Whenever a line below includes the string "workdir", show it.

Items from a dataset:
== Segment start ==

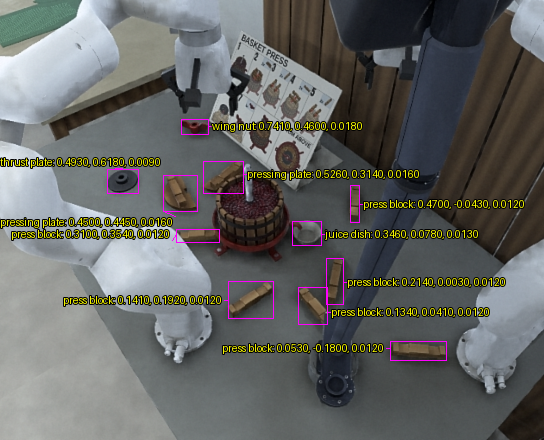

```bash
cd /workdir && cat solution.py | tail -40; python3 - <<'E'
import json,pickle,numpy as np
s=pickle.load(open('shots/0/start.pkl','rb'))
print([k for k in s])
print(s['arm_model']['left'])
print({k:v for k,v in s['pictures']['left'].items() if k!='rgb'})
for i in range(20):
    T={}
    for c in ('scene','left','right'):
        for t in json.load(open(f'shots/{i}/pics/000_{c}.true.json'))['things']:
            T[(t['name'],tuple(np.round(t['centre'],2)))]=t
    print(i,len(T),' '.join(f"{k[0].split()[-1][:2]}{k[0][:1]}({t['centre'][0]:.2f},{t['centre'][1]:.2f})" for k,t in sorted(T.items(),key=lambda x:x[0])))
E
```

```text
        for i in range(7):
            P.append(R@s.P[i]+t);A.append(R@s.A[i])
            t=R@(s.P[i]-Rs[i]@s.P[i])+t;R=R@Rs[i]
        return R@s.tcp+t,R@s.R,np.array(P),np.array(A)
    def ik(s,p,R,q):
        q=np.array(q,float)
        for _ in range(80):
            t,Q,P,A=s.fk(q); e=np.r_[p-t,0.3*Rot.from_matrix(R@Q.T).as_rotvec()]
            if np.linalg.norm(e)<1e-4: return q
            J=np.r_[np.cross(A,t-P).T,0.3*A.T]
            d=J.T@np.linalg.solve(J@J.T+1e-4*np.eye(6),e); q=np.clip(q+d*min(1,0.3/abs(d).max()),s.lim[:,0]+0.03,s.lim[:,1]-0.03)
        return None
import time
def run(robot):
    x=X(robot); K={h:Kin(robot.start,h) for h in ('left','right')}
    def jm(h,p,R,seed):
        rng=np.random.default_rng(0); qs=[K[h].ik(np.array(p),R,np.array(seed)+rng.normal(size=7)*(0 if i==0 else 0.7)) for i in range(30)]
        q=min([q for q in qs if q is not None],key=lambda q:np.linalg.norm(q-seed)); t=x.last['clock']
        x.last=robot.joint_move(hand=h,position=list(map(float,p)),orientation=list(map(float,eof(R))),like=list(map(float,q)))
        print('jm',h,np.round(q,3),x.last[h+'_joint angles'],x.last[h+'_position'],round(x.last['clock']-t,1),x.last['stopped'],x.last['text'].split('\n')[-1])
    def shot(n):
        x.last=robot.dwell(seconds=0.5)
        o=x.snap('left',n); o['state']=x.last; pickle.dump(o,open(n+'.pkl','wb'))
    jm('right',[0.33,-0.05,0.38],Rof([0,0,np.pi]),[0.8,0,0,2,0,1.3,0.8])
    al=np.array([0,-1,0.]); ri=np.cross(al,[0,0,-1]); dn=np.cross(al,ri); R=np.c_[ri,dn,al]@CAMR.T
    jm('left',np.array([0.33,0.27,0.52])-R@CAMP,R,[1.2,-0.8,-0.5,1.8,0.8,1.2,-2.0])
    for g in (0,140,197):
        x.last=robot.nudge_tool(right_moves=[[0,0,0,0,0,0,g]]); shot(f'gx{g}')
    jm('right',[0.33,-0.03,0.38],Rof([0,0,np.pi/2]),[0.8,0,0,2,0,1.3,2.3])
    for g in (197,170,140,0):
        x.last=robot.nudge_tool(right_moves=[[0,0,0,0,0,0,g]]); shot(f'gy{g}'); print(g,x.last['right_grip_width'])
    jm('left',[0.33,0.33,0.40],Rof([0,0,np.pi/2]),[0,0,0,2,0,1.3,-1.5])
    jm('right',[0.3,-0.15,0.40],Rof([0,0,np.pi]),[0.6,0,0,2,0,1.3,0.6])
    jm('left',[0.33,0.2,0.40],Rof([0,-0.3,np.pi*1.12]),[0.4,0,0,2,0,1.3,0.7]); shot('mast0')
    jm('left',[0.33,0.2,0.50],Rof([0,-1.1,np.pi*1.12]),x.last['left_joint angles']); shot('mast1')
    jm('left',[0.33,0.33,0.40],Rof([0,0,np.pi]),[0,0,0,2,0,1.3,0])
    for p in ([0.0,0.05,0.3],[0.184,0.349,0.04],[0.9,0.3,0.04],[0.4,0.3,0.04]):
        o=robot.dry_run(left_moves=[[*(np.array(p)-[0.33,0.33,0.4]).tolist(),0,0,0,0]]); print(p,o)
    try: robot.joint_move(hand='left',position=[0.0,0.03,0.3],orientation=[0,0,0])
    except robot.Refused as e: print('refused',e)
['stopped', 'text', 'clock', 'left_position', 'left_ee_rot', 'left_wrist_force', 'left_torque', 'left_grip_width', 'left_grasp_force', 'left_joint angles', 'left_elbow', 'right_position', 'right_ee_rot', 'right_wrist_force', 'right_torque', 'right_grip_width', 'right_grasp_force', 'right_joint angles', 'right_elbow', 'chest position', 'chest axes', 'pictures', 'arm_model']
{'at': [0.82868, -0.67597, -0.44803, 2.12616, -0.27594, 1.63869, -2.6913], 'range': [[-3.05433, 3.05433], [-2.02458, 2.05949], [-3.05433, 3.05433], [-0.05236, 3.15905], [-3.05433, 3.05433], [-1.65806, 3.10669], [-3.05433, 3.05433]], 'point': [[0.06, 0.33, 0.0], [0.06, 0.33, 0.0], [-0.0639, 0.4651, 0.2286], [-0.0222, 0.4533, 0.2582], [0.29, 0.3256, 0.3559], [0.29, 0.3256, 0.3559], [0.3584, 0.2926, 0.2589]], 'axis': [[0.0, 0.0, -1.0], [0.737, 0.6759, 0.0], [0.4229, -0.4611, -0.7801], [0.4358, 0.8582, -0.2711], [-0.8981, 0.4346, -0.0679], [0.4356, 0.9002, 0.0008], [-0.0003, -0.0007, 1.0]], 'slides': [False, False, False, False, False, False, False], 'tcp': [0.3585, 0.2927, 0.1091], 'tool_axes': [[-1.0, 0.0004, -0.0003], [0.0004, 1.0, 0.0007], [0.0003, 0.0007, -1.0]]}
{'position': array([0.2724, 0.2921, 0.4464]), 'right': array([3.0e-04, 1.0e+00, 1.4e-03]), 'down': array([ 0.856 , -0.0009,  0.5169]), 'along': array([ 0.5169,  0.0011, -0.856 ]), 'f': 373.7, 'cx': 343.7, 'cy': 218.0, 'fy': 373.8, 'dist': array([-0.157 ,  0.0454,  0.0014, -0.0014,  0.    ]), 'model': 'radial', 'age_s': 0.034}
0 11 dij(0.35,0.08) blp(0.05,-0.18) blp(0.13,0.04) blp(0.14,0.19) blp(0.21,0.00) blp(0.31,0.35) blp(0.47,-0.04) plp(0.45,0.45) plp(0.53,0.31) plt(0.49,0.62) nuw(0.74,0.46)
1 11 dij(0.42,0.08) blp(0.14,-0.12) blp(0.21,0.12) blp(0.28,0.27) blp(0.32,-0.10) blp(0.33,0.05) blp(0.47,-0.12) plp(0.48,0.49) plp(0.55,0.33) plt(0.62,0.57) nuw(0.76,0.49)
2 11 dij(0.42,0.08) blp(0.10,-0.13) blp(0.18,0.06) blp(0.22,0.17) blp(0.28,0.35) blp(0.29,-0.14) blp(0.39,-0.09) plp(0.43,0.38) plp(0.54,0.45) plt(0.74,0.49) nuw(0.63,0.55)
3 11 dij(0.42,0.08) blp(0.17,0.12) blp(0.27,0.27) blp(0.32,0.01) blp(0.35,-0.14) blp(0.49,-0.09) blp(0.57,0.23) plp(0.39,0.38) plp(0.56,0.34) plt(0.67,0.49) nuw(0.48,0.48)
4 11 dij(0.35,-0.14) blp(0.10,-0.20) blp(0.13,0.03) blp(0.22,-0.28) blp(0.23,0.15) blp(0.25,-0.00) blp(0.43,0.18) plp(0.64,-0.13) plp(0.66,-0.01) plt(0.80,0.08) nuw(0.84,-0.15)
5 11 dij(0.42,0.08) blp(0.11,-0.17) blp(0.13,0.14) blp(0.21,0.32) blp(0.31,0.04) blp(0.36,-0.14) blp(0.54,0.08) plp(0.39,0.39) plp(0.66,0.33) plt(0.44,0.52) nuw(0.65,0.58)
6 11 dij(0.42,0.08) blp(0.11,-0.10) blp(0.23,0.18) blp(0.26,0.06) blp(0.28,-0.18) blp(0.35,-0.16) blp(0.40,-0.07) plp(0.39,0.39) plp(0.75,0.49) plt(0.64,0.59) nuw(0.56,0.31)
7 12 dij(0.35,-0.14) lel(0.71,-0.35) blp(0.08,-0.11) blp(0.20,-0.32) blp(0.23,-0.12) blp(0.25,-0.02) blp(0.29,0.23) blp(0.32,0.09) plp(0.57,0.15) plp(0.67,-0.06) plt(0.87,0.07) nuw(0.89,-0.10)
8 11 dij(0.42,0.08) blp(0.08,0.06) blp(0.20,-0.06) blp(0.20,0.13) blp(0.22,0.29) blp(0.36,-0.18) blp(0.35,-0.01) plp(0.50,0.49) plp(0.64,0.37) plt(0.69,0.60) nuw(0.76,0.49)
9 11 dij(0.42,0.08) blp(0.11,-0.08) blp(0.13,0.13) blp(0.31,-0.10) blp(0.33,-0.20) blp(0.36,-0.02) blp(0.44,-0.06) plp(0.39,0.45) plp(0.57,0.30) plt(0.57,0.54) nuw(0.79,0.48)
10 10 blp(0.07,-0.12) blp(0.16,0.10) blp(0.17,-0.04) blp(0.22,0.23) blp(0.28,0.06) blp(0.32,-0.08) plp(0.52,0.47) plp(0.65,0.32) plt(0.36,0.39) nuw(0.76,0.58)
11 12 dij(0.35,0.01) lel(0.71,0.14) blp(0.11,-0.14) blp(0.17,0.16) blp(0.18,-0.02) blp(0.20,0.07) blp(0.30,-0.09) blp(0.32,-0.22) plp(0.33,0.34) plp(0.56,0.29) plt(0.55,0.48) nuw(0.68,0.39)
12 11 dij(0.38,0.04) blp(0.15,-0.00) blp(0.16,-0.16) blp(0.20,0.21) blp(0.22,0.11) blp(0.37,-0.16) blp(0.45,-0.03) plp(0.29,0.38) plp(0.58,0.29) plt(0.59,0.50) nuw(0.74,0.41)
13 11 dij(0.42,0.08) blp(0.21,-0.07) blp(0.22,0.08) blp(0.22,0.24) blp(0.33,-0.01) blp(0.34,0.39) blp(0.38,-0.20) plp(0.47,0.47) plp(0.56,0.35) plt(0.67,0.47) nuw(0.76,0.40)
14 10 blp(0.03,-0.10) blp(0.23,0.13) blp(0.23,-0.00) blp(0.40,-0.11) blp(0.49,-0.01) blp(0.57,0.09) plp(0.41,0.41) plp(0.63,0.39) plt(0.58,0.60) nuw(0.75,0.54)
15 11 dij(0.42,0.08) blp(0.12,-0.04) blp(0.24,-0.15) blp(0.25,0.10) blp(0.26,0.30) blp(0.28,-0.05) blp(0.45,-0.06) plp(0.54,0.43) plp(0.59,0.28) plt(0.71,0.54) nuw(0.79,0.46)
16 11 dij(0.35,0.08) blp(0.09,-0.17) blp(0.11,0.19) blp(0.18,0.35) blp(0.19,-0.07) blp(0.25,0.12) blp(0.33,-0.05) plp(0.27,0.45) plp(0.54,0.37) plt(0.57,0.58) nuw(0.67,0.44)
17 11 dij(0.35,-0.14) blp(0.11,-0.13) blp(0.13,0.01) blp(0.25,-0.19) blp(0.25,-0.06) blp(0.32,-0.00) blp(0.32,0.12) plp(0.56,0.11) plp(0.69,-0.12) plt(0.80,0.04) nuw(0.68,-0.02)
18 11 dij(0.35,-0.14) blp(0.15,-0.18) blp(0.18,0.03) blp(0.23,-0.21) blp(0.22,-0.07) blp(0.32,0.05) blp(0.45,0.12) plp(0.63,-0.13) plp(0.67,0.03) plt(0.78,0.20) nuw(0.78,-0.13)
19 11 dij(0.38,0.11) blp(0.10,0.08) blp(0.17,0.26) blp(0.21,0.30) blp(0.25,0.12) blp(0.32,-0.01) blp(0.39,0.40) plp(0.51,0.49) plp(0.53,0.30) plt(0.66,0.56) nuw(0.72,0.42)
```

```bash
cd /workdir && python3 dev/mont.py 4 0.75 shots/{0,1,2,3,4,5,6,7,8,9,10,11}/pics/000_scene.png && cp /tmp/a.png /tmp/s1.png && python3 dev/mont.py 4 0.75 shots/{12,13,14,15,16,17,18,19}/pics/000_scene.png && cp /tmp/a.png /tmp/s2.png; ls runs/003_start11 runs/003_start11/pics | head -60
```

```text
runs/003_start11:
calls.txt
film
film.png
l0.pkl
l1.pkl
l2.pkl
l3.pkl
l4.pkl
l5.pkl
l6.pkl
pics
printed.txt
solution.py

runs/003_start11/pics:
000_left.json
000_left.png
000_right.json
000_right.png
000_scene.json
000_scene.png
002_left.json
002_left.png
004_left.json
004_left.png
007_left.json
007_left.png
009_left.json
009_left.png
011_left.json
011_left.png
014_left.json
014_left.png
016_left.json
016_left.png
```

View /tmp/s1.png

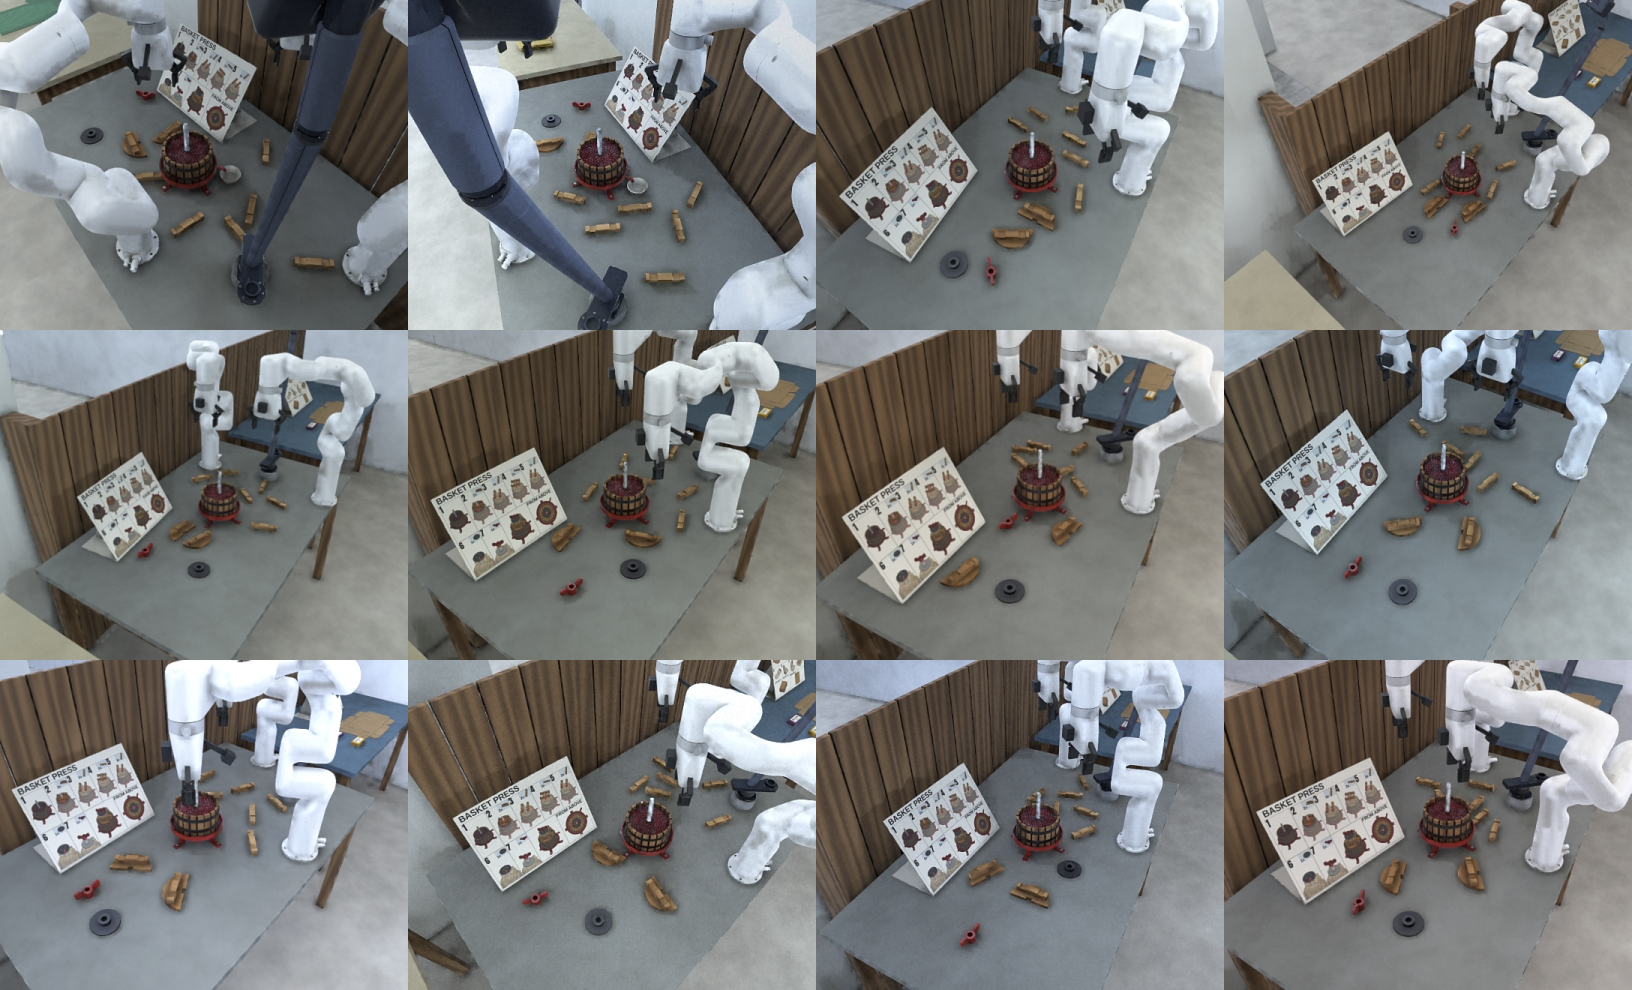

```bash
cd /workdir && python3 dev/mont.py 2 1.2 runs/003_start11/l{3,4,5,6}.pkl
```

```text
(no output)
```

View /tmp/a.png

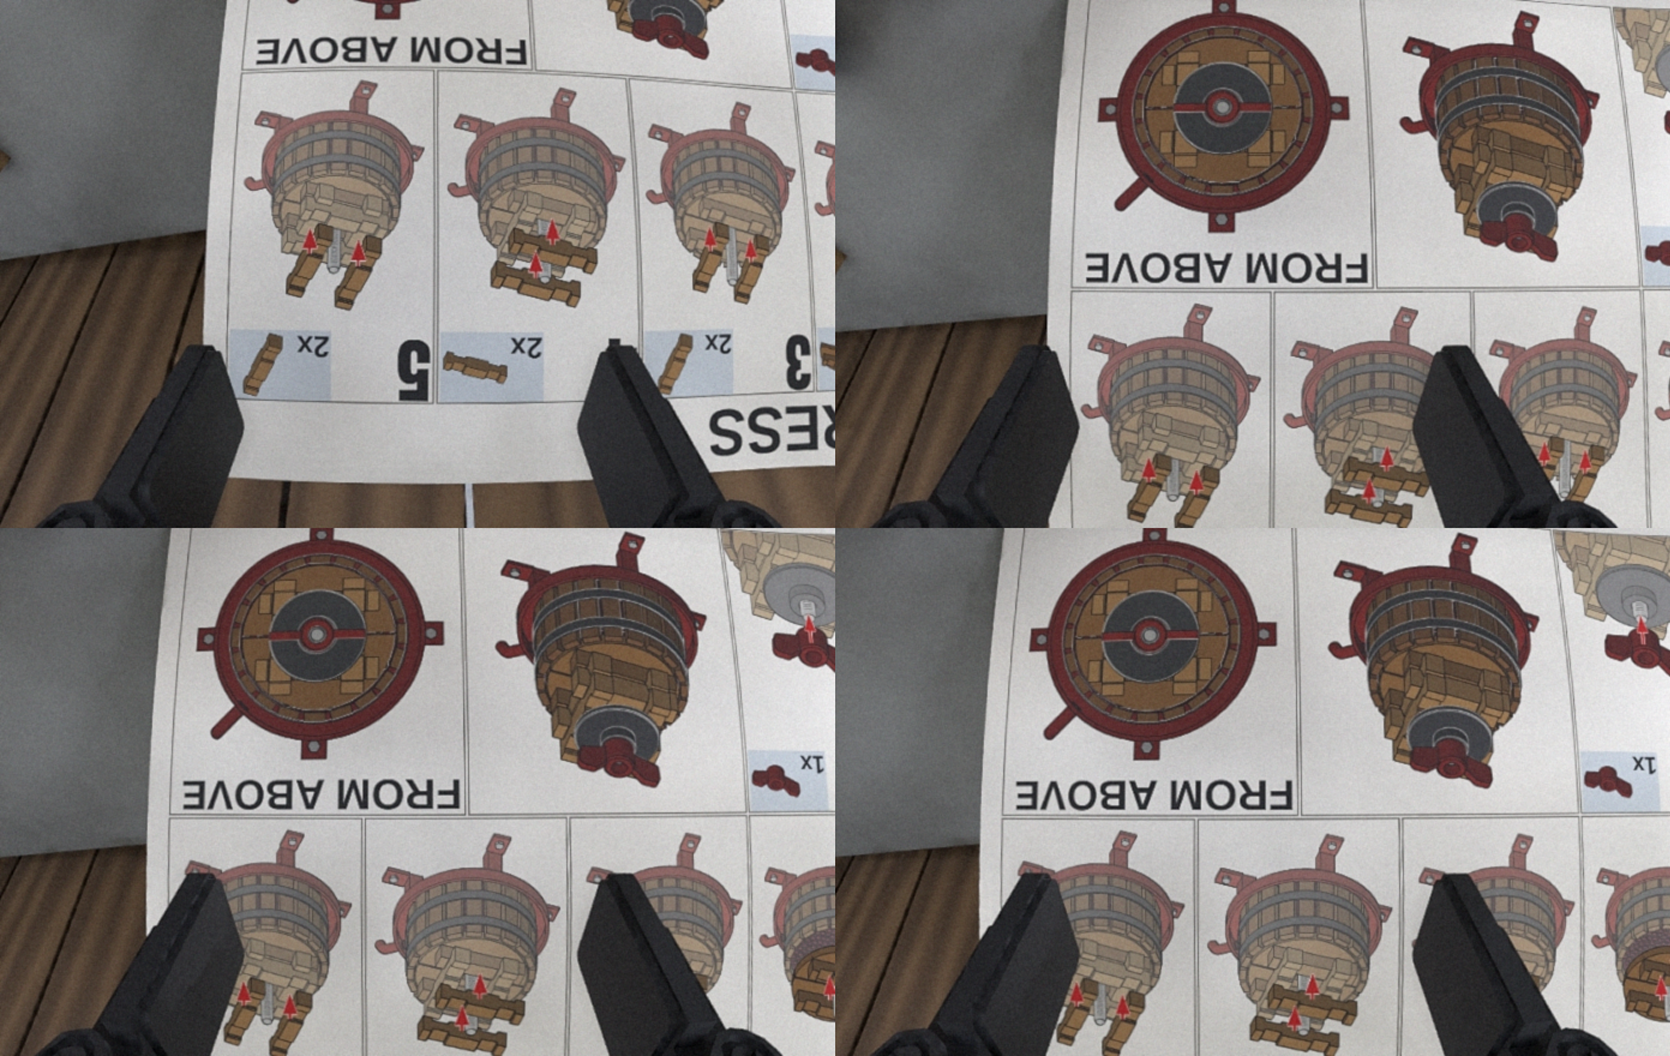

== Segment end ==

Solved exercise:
cd /workdir && cat solution.py | tail -40; python3 - <<'E'
cd /workdir && python3 dev/mont.py 4 0.75 shots/{0,1,2,3,4,5,6,7,8,9,10,11}/pics/000_scene.png && cp /tmp/a.png /tmp/s1.png && python3 dev/mont.py 4 0.75 shots/{12,13,14,15,16,17,18,19}/pics/000_scene.png && cp /tmp/a.png /tmp/s2.png; ls runs/003_start11 runs/003_start11/pics | head -60
cd /workdir && python3 dev/mont.py 2 1.2 runs/003_start11/l{3,4,5,6}.pkl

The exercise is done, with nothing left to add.